Simmer – do not bring to a boil! – for 30 minutes or until the chicken is cooked.
Take out the chicken and shred it with two forks.
Now put it back into the pot. Challenging, I know. We are operating at a very high level here.
If the rice is cooked, you can stop and serve it at any time – now you’re just letting it get to the consistency you prefer. Some people go for soupy, some for thick porridge, and some in between.
Now you get to add condiments to your individual bowl! This is the fun part! Here are your options:
more soy sauce
lemon wedges (did not use)
sesame oil
hot sauce (forgot to use)
the rest of the green onion
fried minced garlic (one clove was just about perfect for two people)

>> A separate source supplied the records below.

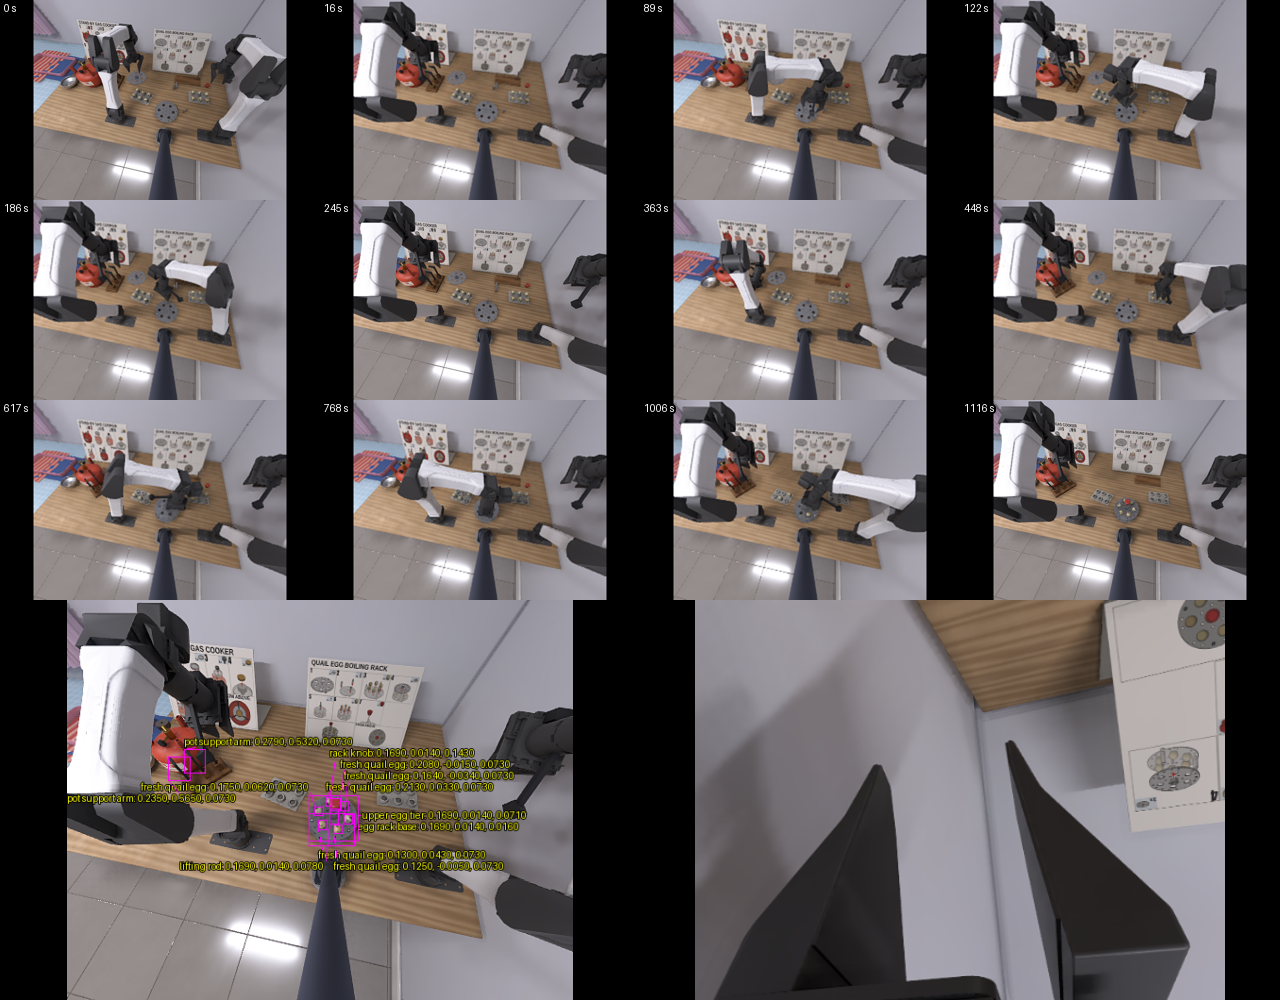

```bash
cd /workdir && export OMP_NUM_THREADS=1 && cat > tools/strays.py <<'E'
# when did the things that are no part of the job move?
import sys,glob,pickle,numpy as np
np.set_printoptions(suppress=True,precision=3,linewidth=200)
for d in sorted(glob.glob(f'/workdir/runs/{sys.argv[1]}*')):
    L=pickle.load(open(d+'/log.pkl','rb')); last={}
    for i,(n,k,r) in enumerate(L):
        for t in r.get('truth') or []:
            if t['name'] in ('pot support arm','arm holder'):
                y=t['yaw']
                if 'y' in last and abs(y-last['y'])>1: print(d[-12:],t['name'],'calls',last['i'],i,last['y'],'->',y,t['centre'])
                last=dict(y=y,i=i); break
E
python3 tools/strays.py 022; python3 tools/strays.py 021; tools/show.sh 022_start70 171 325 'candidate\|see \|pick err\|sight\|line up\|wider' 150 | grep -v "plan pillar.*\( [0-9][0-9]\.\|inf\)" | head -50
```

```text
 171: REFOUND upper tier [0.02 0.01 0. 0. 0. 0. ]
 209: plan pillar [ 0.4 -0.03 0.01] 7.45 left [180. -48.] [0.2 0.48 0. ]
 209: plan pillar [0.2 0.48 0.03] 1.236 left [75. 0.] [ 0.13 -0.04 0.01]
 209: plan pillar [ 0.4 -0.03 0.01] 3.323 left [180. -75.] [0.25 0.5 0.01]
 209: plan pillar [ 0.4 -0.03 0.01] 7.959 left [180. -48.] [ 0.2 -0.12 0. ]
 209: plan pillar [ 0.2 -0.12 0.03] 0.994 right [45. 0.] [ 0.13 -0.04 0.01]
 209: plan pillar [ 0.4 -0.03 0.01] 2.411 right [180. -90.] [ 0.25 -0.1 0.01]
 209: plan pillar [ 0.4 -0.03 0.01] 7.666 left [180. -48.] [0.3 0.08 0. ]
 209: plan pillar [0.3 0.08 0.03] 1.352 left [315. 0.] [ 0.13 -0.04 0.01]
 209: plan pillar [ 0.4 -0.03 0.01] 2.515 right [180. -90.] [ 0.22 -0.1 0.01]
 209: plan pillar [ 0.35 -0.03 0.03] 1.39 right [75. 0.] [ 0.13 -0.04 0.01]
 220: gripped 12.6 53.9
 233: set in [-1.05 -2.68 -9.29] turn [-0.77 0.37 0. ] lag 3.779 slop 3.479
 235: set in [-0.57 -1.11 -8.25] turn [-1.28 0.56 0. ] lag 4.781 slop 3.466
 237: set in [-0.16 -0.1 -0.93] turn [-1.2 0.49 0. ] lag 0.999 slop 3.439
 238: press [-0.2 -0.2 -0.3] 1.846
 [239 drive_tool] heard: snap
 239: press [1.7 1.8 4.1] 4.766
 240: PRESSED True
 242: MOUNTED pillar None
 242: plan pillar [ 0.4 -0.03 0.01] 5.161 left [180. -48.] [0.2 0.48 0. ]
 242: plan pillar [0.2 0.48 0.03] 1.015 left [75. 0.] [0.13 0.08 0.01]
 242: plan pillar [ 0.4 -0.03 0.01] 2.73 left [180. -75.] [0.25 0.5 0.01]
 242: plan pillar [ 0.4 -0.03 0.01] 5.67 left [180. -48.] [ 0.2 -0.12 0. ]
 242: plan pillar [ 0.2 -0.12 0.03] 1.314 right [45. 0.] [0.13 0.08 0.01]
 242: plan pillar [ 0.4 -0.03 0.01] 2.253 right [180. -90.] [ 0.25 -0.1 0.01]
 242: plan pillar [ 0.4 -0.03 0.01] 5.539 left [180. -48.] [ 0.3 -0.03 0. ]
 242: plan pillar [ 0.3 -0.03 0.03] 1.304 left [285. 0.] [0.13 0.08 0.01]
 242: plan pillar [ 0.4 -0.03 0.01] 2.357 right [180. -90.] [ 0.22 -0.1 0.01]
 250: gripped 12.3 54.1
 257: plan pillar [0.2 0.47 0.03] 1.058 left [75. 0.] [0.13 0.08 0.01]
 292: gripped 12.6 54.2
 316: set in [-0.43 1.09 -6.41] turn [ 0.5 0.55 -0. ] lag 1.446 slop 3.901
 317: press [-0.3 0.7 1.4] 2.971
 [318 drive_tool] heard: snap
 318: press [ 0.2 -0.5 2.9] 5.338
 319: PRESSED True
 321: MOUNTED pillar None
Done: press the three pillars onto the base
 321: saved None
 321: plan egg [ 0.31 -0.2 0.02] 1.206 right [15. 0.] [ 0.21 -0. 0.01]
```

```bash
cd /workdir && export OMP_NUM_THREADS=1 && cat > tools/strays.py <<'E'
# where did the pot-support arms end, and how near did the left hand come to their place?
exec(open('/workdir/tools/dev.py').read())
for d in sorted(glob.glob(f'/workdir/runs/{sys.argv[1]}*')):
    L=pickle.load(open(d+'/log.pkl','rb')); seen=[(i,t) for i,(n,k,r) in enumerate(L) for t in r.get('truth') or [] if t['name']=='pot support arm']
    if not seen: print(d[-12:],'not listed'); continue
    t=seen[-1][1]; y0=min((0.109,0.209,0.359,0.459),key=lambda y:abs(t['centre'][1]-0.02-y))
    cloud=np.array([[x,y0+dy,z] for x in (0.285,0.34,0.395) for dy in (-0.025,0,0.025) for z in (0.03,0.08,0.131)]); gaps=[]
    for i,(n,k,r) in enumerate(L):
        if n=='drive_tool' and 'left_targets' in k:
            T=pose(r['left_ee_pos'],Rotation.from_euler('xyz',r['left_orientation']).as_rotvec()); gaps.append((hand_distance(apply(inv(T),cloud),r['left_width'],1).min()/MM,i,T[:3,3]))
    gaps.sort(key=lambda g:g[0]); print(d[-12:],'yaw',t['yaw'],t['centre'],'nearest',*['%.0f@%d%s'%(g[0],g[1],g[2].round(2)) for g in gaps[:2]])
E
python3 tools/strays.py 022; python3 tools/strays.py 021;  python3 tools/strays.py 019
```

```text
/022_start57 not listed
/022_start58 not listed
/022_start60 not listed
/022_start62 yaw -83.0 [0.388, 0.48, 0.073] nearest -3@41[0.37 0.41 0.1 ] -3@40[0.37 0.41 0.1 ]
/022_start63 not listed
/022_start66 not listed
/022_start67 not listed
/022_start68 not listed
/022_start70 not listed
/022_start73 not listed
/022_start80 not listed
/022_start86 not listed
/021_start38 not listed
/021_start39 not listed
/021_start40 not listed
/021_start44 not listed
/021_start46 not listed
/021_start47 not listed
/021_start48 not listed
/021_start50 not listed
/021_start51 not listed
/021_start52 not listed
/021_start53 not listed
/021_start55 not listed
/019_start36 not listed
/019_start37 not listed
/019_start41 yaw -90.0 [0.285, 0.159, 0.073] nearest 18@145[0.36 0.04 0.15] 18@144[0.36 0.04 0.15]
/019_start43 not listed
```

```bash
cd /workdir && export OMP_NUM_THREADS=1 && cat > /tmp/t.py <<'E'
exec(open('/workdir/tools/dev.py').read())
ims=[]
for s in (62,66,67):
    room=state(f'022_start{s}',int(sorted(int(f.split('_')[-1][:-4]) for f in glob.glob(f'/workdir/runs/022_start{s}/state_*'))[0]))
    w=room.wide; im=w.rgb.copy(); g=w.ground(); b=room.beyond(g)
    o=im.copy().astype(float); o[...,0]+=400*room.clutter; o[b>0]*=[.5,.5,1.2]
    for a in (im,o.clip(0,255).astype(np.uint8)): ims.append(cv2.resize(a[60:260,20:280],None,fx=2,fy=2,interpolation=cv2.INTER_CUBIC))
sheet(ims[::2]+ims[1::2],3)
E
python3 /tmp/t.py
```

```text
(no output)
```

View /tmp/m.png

Stir whatever you like into your bowl, and enjoy.

I didn’t know until I read the wikipedia page that this was essentially the same as bubur ayam! When we lived in Indonesia, I never had it (as far as I remember… I was 4 – 6 years old), but the name is familiar. I’m going to tell my dad about this and he’ll probably recognize it from the ingredient list.

P.S.: I’m caught up! But not for long. I’ll be starting on something else in about 20 minutes, and Matt’s birthday is coming up, and he’s also making a movie next weekend, for which I am helping out by being Craft Services. So things will add up.